As a mark of the high esteem in which he is held by the citizens of Edinburgh, in testimony of his valuable services to the city, and in recognition of his brilliant and distinguished career as Principal of the University of Edinburgh during a period marked by exceptional difficulty on account of the war and also by unprecedented development and expansion of the University.
"It seems incredible to look back over a vista of 58 years to the time when I first came to Edinburgh, a shy and friendless student, to enter the University. There were giants in those days. At least to my boyish eyes they seemed so. Some of them I still believe were giants. There was Tait, there was Fleeming Jenkin, who was more than a merely inspiring teacher, and quickly became a personal friend, and through the medium of these two I entered into relations with a still greater giant than ever, the late Lord Kelvin.
Towards the end of the Sixteenth century, in a seething time, a time of conflict and difficulty, when Scotland was still growing from the influence of Knox and Buchanan, the influence of the Reformation, the City Fathers of the period pursued consistently and strongly a policy of establishing an institution in which the higher education might be given in their own city, and at last, after much difficulty, they achieved their purpose, and in 1583 the College was opened. The College afterwards came to be recognised and developed into great fame throughout the world as the University of Edinburgh. It was a time of intellectual ferment and the town council of that day not only established the College but went on to cherish it and to foster it. They went on cherishing it and fostering it for a period of no less than 275 years.
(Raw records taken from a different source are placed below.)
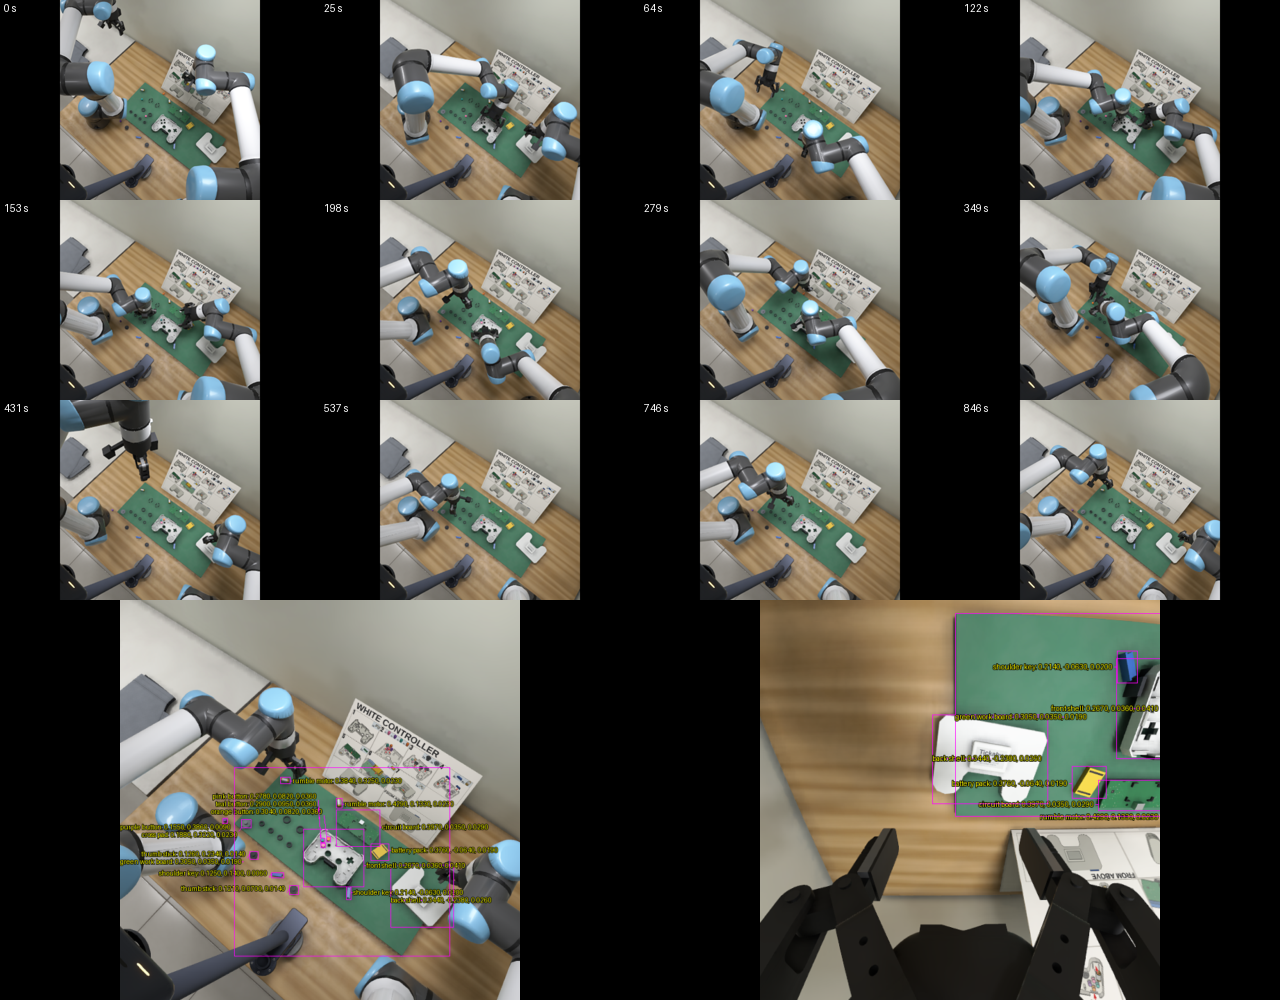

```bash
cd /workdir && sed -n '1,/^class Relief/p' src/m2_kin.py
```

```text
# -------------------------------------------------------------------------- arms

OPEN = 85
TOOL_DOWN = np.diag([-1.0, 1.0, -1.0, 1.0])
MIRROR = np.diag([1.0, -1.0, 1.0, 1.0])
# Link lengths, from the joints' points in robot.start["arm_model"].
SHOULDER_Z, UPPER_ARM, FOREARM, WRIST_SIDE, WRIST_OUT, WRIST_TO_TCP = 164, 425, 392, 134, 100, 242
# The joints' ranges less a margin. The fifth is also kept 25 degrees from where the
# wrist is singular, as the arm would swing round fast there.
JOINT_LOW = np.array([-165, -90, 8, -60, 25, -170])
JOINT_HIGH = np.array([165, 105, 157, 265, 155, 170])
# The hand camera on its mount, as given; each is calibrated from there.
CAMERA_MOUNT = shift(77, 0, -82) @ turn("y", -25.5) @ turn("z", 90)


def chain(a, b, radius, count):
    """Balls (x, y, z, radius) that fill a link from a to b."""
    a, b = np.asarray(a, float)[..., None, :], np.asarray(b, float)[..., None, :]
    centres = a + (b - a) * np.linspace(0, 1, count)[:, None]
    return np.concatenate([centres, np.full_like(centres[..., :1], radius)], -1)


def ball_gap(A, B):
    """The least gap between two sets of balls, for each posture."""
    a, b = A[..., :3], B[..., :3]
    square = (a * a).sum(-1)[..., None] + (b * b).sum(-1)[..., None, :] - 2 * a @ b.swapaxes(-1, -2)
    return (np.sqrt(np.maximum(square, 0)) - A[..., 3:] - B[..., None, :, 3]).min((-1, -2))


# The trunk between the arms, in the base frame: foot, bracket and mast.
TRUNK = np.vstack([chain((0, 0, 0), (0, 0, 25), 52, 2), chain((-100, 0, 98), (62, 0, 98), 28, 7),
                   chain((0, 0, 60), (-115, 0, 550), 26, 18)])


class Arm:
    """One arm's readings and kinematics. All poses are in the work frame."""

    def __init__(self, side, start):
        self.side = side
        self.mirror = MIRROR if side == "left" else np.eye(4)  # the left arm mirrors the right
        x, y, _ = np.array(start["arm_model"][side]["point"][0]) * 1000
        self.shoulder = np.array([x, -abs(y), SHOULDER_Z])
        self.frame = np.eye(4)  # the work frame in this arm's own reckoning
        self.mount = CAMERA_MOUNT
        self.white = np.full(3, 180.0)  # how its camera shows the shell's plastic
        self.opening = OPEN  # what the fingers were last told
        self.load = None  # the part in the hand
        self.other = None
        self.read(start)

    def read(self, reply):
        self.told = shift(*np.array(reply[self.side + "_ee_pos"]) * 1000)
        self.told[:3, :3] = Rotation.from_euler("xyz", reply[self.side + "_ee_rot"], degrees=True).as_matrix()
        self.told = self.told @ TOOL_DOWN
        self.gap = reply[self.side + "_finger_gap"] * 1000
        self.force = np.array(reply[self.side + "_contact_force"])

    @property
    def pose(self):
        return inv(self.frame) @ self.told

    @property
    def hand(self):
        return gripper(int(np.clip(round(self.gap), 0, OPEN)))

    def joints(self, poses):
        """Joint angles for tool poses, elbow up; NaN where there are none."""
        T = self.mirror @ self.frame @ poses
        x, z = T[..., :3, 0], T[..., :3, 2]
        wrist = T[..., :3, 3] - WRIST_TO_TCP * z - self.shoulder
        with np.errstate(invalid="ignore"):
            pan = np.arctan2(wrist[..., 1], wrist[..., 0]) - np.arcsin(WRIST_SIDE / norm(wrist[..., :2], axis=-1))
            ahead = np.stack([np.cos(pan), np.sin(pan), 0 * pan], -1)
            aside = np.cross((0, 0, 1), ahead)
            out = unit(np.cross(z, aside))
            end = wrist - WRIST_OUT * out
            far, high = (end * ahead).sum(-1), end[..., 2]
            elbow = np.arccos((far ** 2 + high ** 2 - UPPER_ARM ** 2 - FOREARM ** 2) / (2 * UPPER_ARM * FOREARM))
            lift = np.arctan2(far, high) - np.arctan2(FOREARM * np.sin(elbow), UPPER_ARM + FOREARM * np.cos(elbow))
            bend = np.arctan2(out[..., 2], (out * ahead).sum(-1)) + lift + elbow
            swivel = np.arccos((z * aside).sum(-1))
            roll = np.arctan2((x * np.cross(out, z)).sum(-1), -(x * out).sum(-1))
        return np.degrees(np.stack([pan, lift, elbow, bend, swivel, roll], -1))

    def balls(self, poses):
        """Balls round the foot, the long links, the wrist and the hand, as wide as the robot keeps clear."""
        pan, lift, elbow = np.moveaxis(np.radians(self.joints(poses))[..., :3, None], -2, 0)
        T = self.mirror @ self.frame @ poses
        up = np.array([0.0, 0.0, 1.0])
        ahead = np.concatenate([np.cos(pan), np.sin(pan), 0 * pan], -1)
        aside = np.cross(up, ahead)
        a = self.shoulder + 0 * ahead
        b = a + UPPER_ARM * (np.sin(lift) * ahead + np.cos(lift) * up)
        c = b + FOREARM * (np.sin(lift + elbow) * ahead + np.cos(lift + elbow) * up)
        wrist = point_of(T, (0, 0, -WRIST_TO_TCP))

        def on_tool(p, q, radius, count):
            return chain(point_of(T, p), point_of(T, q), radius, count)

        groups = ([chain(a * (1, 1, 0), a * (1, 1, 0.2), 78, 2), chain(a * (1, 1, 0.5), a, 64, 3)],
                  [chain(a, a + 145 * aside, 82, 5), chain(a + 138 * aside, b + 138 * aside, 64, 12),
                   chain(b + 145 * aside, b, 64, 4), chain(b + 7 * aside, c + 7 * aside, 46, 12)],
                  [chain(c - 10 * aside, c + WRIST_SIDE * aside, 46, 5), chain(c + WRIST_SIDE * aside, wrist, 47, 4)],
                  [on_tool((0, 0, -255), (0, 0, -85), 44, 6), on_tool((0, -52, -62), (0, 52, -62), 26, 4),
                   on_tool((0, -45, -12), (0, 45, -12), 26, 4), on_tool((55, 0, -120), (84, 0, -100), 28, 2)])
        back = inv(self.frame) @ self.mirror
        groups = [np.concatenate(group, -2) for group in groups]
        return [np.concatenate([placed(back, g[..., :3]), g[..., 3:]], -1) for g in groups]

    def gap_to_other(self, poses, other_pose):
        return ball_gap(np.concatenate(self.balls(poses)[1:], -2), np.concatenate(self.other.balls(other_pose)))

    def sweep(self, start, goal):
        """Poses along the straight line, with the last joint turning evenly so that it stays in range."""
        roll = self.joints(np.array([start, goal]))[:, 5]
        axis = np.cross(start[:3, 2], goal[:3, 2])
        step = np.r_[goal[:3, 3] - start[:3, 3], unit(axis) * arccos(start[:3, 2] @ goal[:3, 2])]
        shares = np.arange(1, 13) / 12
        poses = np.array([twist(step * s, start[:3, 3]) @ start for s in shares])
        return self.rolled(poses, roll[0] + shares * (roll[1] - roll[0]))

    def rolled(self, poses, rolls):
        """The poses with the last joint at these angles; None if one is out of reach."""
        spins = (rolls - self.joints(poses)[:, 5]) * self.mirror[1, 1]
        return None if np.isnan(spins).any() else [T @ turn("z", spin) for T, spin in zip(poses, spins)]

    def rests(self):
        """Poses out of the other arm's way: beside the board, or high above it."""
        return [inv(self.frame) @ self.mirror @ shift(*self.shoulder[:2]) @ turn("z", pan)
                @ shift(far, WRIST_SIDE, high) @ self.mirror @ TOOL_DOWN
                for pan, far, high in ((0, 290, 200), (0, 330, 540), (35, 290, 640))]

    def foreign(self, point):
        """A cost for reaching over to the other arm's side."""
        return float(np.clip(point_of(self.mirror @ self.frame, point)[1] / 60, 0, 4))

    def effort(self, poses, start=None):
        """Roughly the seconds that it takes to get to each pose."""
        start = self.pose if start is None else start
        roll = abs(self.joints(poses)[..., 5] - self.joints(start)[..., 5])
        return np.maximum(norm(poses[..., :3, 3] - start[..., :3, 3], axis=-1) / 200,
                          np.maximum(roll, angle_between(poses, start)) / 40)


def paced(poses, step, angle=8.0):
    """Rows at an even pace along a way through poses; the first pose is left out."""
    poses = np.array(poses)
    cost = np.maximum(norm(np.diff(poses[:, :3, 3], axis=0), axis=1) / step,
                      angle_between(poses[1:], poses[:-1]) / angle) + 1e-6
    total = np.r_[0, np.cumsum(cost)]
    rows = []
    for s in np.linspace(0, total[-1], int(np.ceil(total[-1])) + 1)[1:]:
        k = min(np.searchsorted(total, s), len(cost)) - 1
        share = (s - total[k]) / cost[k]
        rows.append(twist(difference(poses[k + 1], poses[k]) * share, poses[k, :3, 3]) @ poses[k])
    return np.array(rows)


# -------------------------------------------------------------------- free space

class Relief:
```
But we are concerned to-day not with ancient, but with modern history. Reference has been made to the period of thirteen eventful years during which I have had such a happy association not only with my colleagues of the University, of the Senatus and the Court, but also I have been peculiarly happy in my relations with the City and with the Lord Provost's predecessors. That association has always been a source of pleasure, of inspiration and strength. From the citizens, all the unofficial citizens of Edinburgh, I have had an immense measure of moral and material support."
[In June of the previous year Sir Alfred delivered an address to the Institution of Civil Engineers, and what follows is from that prophetic oration.]
"The fact remains that all our efforts to apply the sources of power in Nature to the use and convenience of man, successful as they are in creating for him new capacities, new comforts, new habits, leave him at bottom much what he was before. I used, as a young teacher, to think that the splendid march of discovery and invention, with its penetration of the secrets of Nature, its consciousness of power, its absorbing mental interest, its unlimited possibilities of benefit, was in fact accomplishing some betterment of the character of man. I thought that the assiduous study of engineering could not fail to soften his primitive instincts; that it must develop a sense of law and order and righteousness. But the War came, and I realised the moral failure of applied mechanics. It was a shock to find that a nation's eminence in this department of intellectual effort did nothing to prevent a reversion to savagery, conscienceless, unbridled, made only more brutal by its vastly enhanced ability to hurt. I saw that the wealth of products and ideas with which the engineer had enriched mankind might be prostituted to ignoble use. It served to equip the nations with engines of destruction incomparably more potent and ruthless than any known before. We had put into the hand of civilisation a weapon far deadlier than the weapons of barbarism, and there was nothing to stay her hand. Civilisation, in fact, turned the weapon upon herself. The arts of the engineer had indeed been effectively learned, but they had not changed man's soul. In our diligent cultivation of these arts we engineers have perhaps forgotten that progress in them has far outstripped the ethical progress of the race. We have given the child a sharp-edged tool before he has the sense to handle it wisely. We have given him the power to do irreparable mischief when he hardly knows the difference between right and wrong. Does it not follow that the duty of leadership is to educate his judgment and his conscience? Collective moral sense, collective political responsibility, the divine maxim to do to others as we would that they should do unto us - these are lessons in respect of which all the nations, even the most progressive. have still much to learn.
There are people who talk glibly of the next great war. I wonder if they know how near, in the last Great War, the world came to destruction through misapplying the endowment which it owes to the engineer. Do they realise that with added experience and further malignant ingenuity, the weapons of a future war will be more than ever deadly, more than ever indiscriminate, and the peril to civilisation will be indefinitely increased?
Surely it is for the engineer as much as any man to pray for a spiritual awakening, to strive after such a growth of sanity as will prevent the gross misuse of his good gifts. For it is the engineer who, in the course of his labours to promote the comfort and convenience of man, has put into man's unchecked and careless hand a monstrous potentiality of ruin."